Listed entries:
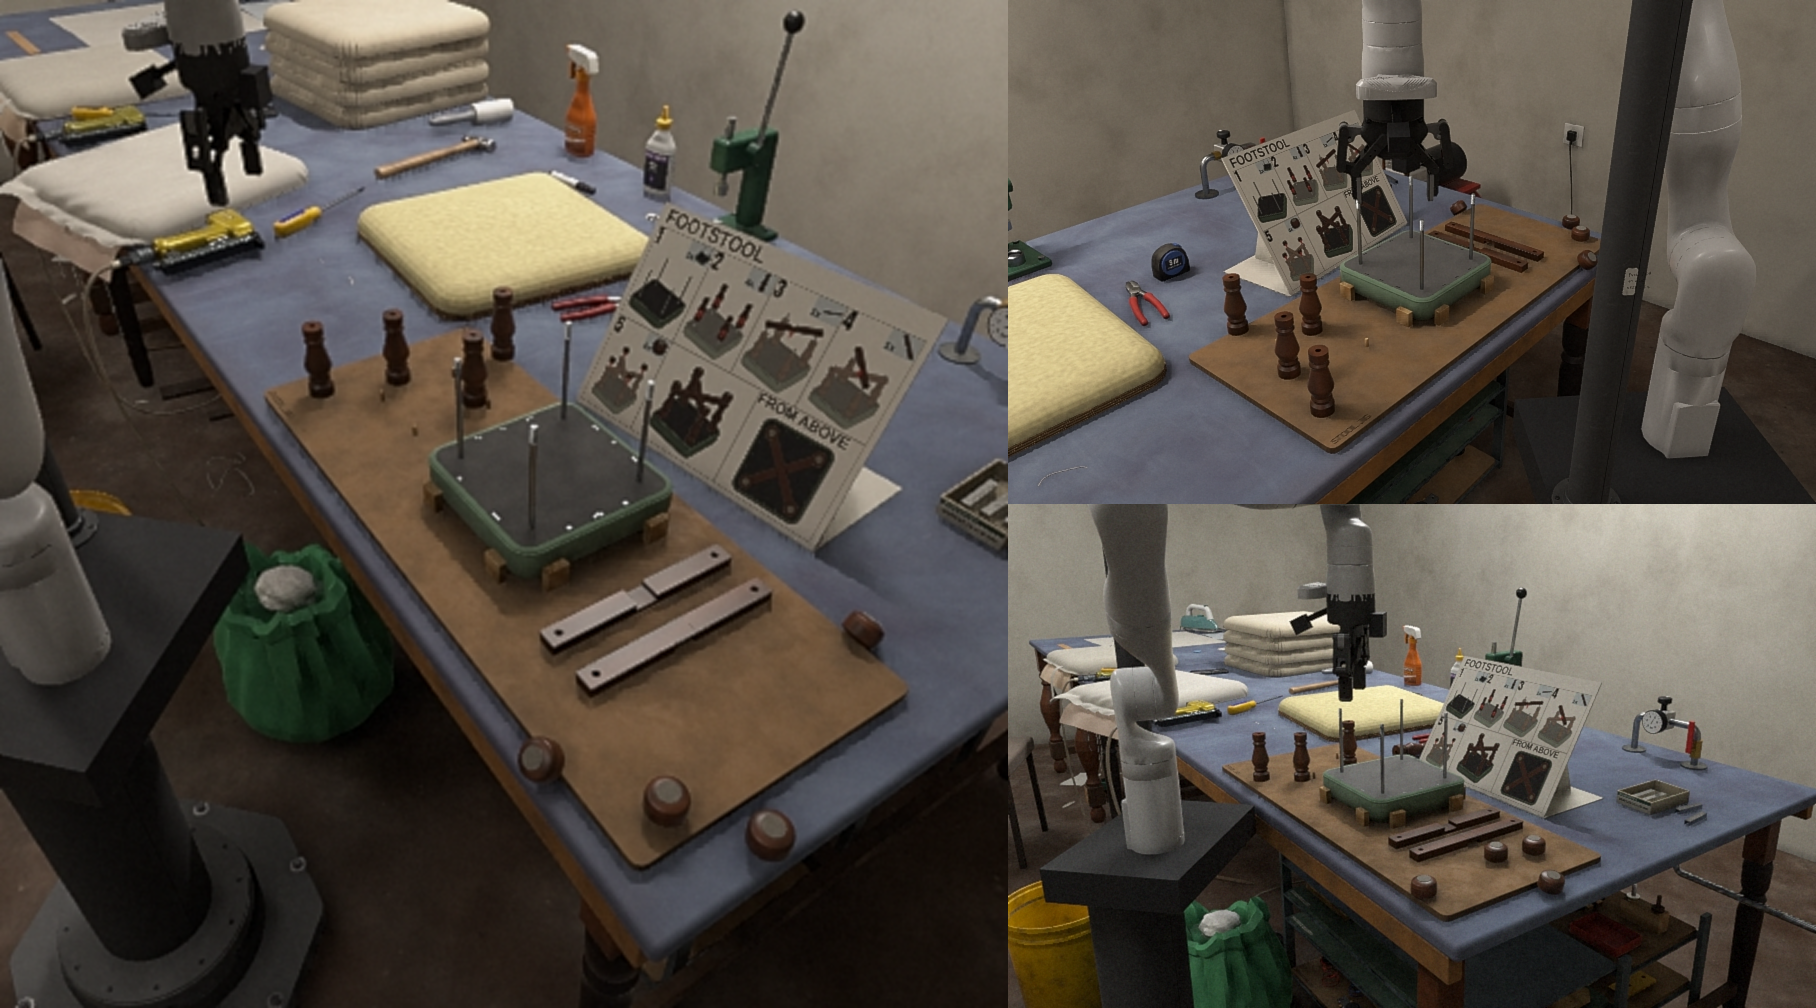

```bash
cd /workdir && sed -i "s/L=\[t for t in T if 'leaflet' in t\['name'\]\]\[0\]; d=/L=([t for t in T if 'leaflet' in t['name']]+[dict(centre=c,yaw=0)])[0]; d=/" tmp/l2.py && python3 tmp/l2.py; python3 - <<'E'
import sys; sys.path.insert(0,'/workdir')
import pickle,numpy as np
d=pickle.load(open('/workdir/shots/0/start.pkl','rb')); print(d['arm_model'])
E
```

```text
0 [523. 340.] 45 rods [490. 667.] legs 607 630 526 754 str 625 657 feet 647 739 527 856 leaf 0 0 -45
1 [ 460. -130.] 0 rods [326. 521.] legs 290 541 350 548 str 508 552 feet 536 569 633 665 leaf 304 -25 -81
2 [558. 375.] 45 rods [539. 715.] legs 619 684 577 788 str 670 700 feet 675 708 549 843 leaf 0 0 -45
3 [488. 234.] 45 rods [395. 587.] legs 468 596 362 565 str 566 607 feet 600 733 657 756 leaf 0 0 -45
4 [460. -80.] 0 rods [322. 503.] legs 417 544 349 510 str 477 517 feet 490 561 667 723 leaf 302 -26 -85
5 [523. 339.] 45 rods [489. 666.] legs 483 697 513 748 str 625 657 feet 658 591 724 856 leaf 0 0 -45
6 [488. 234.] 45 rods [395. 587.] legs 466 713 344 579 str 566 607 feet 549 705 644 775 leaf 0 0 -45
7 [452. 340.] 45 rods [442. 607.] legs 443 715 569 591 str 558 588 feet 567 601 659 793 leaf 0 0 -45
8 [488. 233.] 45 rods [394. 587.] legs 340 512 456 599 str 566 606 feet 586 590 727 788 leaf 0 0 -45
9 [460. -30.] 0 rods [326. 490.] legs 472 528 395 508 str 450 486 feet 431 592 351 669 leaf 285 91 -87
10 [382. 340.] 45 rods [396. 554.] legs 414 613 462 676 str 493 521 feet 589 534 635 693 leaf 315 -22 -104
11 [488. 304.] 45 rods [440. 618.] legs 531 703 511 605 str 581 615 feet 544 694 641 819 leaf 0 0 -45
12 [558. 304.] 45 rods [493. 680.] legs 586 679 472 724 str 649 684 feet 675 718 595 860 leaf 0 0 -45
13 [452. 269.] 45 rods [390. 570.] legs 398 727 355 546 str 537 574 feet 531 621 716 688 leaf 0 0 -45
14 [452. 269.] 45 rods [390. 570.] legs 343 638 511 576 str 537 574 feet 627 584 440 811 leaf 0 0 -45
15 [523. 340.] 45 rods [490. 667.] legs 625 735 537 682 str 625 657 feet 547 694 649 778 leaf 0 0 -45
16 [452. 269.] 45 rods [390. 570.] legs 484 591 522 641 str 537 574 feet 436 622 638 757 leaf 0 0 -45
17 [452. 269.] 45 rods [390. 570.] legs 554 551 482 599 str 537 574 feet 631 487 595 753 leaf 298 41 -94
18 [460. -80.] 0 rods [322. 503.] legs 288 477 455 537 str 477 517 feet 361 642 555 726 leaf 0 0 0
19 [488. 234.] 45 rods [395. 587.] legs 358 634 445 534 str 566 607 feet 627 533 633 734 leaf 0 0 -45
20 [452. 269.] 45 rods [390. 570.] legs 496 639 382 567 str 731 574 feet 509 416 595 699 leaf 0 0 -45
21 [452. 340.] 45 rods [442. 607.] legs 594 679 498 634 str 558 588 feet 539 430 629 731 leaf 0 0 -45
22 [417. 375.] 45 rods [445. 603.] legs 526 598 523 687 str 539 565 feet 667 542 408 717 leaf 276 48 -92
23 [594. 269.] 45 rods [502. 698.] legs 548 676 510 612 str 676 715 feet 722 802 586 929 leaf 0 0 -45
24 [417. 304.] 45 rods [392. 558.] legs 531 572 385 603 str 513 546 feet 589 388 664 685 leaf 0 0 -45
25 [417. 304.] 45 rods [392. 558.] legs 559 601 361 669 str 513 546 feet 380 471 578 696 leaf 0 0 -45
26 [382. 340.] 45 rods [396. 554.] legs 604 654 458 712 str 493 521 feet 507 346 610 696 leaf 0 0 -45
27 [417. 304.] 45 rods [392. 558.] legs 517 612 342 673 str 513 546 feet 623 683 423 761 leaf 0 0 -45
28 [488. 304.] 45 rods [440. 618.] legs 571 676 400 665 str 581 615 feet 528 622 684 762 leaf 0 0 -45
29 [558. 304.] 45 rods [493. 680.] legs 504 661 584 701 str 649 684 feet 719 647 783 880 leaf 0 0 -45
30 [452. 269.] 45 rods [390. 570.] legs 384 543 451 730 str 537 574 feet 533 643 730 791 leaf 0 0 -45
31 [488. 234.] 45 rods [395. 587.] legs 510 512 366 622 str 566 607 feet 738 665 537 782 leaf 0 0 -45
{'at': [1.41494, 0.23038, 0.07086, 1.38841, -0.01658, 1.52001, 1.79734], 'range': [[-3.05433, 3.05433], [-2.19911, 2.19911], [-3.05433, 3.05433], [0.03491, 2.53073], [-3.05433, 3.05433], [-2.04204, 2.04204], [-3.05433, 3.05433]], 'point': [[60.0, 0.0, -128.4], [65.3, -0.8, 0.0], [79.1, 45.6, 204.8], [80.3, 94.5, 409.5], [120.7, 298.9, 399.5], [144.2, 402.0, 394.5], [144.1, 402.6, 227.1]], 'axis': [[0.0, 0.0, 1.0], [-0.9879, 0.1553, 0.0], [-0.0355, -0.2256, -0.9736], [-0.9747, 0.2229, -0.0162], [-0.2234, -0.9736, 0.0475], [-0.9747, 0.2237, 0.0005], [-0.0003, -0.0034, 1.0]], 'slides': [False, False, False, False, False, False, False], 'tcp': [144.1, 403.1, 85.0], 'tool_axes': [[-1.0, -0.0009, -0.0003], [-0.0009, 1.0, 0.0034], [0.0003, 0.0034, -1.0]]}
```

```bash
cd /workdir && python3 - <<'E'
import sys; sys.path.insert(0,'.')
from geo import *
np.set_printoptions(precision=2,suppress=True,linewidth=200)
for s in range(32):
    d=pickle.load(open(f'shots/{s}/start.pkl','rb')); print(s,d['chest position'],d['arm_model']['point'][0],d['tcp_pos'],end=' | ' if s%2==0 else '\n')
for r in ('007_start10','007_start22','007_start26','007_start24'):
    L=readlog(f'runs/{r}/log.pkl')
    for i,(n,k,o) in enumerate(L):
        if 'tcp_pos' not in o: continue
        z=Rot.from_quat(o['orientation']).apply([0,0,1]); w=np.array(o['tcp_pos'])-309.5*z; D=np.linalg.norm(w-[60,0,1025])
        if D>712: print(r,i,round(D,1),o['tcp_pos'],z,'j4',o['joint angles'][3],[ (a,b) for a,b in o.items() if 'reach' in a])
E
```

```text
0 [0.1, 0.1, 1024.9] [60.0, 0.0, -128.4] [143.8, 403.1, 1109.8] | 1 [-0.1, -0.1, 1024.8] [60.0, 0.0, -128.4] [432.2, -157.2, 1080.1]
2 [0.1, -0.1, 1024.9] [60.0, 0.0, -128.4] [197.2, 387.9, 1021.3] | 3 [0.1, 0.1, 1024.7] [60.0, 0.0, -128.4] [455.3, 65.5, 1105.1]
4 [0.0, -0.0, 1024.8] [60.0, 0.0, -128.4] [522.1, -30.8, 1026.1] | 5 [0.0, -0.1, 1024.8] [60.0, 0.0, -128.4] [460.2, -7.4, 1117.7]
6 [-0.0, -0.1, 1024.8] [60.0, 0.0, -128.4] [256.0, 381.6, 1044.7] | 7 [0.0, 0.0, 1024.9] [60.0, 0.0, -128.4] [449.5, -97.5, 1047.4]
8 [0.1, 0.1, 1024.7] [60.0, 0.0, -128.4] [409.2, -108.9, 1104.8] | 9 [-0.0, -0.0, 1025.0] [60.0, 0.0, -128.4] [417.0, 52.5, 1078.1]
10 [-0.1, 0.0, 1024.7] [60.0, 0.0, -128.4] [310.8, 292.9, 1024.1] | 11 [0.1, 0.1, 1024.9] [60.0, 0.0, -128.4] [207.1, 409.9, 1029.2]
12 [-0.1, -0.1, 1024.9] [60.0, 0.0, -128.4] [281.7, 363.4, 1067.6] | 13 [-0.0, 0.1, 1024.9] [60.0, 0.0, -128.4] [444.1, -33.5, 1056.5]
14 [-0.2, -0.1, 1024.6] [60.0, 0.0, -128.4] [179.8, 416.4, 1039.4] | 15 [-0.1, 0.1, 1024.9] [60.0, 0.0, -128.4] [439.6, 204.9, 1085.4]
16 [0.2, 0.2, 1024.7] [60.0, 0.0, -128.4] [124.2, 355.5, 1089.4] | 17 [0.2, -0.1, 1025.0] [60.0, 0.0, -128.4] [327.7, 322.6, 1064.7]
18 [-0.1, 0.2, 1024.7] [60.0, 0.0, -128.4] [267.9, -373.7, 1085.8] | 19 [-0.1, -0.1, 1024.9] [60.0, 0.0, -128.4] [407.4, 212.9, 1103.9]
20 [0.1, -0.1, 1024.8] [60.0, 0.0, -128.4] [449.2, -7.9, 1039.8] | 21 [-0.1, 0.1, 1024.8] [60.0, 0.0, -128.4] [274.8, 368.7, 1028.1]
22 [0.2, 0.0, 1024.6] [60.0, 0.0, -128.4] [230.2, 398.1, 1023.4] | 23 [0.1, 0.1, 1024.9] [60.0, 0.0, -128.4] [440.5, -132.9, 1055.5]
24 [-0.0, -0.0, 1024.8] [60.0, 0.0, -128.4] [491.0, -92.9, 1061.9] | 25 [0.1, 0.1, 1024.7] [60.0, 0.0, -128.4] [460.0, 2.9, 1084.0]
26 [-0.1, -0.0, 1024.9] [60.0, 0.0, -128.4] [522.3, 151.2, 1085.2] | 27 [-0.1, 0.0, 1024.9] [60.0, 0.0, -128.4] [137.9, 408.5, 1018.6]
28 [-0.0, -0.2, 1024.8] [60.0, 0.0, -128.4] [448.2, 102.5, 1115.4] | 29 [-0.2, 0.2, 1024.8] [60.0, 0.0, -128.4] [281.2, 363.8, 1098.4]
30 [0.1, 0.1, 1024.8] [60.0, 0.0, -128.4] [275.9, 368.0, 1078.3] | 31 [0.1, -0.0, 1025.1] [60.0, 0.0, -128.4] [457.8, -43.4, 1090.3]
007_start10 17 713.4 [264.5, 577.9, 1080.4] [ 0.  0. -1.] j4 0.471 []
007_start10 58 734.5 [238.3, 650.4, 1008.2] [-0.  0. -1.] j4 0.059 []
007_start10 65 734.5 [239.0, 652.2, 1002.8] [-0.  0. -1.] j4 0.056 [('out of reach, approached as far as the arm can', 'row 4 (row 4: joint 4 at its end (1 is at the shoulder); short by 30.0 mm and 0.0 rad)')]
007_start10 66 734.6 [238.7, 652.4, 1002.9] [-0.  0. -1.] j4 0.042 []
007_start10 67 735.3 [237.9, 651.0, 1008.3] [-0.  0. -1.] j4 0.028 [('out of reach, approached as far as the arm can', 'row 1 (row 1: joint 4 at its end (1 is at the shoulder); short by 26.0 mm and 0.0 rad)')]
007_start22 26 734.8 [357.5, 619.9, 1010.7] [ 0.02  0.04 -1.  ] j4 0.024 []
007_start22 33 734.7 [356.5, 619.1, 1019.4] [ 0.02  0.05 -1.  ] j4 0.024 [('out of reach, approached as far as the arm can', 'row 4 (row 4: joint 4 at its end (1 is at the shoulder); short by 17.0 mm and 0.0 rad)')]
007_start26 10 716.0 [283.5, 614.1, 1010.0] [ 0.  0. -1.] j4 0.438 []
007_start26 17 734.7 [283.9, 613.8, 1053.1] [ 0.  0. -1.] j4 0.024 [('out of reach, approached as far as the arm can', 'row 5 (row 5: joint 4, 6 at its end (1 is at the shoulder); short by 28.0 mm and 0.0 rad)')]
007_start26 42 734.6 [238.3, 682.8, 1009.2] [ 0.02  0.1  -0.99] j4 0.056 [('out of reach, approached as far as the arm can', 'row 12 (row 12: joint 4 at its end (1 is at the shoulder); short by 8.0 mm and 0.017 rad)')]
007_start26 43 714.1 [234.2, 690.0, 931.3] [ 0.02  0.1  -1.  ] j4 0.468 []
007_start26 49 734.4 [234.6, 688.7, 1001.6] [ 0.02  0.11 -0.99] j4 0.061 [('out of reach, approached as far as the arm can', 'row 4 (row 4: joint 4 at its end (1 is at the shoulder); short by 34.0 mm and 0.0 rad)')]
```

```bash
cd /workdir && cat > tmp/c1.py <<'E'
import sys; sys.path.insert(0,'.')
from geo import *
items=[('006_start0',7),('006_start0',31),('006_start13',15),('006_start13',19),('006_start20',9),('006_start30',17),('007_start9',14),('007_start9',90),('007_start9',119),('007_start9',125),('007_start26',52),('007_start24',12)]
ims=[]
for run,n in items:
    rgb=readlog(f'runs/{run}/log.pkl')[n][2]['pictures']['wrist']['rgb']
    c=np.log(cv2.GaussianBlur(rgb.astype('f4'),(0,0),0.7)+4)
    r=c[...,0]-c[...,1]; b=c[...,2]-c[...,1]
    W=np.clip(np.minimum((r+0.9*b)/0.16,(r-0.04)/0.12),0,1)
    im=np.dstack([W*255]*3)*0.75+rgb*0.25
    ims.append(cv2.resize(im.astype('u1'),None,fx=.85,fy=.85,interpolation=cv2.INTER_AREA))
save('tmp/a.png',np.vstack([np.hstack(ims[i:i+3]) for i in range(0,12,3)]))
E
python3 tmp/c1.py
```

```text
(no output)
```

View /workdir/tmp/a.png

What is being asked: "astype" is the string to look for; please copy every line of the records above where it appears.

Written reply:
    c=np.log(cv2.GaussianBlur(rgb.astype('f4'),(0,0),0.7)+4)
    ims.append(cv2.resize(im.astype('u1'),None,fx=.85,fy=.85,interpolation=cv2.INTER_AREA))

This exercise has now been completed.